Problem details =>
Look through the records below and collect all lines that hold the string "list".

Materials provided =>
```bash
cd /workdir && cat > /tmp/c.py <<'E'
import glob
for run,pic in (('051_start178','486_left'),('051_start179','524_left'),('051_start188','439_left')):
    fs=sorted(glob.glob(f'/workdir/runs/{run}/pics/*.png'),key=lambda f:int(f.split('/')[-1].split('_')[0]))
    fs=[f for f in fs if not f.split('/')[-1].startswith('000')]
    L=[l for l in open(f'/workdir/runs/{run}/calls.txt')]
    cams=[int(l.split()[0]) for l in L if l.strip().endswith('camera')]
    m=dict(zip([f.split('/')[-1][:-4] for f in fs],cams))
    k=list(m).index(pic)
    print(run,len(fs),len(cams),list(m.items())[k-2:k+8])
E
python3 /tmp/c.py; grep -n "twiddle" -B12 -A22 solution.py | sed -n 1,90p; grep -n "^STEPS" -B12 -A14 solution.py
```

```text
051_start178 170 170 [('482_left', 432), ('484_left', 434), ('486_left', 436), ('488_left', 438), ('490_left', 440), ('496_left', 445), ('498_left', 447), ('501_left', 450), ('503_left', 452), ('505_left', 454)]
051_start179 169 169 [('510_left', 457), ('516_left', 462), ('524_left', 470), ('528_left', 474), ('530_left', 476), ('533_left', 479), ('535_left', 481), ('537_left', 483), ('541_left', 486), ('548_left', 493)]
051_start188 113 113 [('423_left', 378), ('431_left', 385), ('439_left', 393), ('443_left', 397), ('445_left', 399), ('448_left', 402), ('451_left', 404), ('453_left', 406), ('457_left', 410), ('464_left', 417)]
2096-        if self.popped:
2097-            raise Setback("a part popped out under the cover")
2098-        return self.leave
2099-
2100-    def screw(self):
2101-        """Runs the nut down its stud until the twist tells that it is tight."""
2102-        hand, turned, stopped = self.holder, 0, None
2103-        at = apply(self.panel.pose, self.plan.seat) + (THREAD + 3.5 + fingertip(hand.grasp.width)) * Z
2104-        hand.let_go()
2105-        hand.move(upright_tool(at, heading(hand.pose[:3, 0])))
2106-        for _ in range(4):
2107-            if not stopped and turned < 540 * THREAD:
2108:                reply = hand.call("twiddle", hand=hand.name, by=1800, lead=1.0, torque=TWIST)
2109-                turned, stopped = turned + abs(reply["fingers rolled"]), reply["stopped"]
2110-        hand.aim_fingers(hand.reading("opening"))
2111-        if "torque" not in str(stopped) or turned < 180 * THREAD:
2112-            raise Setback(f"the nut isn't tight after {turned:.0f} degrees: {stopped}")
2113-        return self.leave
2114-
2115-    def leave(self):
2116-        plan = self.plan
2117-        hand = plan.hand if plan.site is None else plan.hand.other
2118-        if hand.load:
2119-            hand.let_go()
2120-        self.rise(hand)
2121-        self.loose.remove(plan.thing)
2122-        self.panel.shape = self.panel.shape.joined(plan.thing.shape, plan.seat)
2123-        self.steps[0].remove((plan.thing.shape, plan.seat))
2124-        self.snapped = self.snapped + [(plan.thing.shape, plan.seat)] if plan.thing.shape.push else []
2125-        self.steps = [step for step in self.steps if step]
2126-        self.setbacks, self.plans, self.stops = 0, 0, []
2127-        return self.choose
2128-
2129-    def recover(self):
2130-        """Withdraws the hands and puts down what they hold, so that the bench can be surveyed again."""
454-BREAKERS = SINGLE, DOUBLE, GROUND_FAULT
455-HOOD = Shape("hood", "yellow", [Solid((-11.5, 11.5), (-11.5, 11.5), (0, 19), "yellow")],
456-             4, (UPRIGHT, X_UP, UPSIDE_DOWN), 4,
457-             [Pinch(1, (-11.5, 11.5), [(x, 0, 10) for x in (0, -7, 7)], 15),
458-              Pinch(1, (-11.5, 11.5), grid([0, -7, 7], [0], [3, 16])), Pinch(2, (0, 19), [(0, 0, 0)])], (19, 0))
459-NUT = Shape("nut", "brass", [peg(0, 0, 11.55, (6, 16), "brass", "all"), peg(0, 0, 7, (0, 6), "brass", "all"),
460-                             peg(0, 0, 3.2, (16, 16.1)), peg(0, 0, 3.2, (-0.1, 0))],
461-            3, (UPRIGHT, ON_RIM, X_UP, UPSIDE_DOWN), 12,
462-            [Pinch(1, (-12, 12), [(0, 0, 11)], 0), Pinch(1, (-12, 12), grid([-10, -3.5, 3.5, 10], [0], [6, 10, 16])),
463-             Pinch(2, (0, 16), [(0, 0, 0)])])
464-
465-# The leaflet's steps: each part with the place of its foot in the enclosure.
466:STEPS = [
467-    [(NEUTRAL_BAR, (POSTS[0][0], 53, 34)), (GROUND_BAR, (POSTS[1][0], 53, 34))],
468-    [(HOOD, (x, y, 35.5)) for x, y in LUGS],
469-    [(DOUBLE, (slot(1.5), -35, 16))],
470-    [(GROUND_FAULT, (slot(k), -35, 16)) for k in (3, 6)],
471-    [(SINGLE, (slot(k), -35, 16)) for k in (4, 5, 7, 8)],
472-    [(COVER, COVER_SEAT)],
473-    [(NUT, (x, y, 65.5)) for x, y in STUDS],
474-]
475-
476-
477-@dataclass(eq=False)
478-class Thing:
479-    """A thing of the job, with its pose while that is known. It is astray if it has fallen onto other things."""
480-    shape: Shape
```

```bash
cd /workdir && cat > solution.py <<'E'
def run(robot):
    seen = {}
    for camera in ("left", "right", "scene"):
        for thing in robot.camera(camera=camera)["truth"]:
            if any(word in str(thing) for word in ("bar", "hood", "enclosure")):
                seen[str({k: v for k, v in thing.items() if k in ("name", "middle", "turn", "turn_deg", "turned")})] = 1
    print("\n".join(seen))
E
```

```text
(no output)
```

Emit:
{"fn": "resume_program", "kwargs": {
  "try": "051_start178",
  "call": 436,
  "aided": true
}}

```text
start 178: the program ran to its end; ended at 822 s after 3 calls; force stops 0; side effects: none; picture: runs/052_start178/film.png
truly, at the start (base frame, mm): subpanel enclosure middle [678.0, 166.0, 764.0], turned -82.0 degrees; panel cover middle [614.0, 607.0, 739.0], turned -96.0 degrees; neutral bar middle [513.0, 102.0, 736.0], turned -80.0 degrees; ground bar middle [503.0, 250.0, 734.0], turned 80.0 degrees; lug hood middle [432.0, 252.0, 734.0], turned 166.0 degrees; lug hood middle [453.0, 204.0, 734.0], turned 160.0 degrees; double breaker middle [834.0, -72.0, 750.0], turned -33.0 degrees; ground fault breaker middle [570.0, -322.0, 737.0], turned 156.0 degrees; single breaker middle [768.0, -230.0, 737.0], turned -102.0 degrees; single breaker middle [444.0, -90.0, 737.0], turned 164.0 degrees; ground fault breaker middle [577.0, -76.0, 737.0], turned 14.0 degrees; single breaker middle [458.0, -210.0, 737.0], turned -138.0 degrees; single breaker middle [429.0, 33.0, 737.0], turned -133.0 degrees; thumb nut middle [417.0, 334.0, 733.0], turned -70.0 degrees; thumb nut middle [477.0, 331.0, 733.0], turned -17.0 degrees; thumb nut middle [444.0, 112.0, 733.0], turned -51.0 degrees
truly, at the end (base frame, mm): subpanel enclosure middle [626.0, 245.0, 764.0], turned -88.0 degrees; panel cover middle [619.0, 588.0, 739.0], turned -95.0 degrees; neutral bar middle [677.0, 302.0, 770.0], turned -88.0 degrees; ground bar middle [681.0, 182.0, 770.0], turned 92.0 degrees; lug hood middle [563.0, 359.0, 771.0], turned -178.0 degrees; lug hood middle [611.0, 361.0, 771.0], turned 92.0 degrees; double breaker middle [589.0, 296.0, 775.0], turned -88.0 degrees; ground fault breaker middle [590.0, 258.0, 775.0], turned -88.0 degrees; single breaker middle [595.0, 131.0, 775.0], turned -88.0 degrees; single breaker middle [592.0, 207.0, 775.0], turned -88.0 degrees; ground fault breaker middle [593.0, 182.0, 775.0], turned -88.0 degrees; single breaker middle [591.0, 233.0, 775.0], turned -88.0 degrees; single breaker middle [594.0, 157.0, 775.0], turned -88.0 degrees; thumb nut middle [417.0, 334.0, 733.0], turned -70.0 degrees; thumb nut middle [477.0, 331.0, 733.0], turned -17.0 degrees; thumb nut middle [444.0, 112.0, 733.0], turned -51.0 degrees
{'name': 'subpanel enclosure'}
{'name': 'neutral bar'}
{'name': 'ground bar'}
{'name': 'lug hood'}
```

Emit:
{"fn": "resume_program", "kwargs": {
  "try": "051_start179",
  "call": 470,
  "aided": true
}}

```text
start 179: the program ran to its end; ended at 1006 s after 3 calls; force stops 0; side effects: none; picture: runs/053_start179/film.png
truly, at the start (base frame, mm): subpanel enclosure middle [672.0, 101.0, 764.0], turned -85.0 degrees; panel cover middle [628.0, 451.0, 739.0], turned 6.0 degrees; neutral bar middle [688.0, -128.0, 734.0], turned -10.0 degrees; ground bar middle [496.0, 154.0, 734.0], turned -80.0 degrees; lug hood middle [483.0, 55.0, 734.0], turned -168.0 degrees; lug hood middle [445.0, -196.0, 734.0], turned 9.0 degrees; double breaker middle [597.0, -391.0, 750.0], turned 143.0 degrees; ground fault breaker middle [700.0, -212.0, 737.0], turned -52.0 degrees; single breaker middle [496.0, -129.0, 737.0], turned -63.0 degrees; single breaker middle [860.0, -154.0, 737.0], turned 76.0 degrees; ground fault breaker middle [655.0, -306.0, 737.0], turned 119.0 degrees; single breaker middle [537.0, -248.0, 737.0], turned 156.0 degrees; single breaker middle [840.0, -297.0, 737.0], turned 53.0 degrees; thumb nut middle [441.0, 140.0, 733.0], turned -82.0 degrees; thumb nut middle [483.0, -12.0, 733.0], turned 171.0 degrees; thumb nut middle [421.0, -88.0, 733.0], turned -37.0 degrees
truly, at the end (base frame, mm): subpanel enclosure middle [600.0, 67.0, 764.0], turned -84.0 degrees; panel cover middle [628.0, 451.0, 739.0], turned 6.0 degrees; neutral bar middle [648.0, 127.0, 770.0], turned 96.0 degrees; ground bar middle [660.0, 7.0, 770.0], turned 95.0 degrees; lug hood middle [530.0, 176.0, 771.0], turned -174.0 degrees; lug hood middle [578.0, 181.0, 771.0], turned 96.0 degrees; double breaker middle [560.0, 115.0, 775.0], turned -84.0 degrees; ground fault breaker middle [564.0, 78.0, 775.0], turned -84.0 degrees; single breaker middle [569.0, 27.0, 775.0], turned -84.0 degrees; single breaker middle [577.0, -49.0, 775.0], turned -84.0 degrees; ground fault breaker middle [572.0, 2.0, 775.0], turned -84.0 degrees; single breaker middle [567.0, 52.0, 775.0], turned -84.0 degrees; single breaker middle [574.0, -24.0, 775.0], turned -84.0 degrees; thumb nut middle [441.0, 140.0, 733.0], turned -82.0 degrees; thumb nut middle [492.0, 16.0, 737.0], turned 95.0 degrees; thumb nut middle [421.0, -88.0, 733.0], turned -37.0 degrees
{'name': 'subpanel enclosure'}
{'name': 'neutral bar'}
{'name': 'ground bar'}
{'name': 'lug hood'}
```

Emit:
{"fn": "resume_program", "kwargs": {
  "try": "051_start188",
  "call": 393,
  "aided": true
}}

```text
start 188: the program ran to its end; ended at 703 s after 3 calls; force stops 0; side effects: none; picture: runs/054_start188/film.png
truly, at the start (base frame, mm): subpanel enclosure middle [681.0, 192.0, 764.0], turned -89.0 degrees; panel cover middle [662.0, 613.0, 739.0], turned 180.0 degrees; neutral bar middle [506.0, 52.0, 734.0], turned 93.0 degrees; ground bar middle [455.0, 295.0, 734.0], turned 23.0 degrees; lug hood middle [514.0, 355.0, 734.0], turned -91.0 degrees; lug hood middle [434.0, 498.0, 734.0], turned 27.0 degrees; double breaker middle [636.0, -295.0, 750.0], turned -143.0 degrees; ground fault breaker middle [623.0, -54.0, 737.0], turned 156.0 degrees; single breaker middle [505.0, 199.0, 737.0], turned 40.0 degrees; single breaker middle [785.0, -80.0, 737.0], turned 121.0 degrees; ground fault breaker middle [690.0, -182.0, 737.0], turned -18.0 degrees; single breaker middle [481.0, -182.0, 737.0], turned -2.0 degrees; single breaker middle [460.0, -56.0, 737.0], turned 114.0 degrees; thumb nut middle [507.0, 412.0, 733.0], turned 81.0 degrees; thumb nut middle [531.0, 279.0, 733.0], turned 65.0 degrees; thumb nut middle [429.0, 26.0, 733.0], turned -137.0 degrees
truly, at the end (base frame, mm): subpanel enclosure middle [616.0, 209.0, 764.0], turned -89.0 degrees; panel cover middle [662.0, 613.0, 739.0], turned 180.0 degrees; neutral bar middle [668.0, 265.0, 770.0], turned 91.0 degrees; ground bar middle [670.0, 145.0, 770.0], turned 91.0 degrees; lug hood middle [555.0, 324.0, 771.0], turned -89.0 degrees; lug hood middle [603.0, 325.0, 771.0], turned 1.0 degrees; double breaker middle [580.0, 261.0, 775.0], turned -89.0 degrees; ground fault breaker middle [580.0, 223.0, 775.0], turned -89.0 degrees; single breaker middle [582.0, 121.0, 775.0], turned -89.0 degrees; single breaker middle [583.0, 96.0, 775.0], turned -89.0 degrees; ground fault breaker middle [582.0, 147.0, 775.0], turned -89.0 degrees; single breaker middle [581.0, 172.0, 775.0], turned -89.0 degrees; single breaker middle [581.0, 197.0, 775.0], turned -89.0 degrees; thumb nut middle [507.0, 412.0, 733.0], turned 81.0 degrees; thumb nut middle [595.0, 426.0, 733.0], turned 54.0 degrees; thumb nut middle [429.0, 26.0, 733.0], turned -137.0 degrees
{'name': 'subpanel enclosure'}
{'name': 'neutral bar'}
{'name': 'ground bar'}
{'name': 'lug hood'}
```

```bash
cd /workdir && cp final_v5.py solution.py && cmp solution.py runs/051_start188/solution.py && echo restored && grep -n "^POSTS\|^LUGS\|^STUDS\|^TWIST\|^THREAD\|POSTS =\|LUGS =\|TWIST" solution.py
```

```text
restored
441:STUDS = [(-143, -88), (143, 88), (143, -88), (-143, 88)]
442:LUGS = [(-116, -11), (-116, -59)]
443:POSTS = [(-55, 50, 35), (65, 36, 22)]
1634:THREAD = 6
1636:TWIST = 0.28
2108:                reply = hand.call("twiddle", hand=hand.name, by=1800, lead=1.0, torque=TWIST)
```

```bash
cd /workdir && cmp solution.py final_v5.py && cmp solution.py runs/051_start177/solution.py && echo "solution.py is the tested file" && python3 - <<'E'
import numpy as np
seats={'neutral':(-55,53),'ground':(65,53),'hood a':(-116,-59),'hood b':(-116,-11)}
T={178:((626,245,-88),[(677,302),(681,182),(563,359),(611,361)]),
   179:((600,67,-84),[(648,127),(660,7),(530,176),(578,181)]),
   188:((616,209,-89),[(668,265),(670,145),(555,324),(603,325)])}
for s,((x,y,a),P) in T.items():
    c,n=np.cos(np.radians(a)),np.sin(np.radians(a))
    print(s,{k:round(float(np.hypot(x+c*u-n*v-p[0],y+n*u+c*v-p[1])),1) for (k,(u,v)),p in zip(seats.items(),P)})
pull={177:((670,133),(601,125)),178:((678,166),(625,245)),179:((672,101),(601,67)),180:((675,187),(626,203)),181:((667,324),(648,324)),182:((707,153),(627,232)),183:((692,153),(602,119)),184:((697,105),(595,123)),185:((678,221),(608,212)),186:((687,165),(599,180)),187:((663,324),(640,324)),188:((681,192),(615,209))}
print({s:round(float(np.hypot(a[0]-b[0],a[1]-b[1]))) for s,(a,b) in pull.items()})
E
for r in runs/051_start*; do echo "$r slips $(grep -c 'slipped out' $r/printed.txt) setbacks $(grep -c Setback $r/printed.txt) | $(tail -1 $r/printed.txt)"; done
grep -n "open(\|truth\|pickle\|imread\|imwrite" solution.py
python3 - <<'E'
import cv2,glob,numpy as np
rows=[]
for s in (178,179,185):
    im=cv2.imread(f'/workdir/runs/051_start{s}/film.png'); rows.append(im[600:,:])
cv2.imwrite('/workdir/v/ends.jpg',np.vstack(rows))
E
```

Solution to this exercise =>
    k=list(m).index(pic)
    print(run,len(fs),len(cams),list(m.items())[k-2:k+8])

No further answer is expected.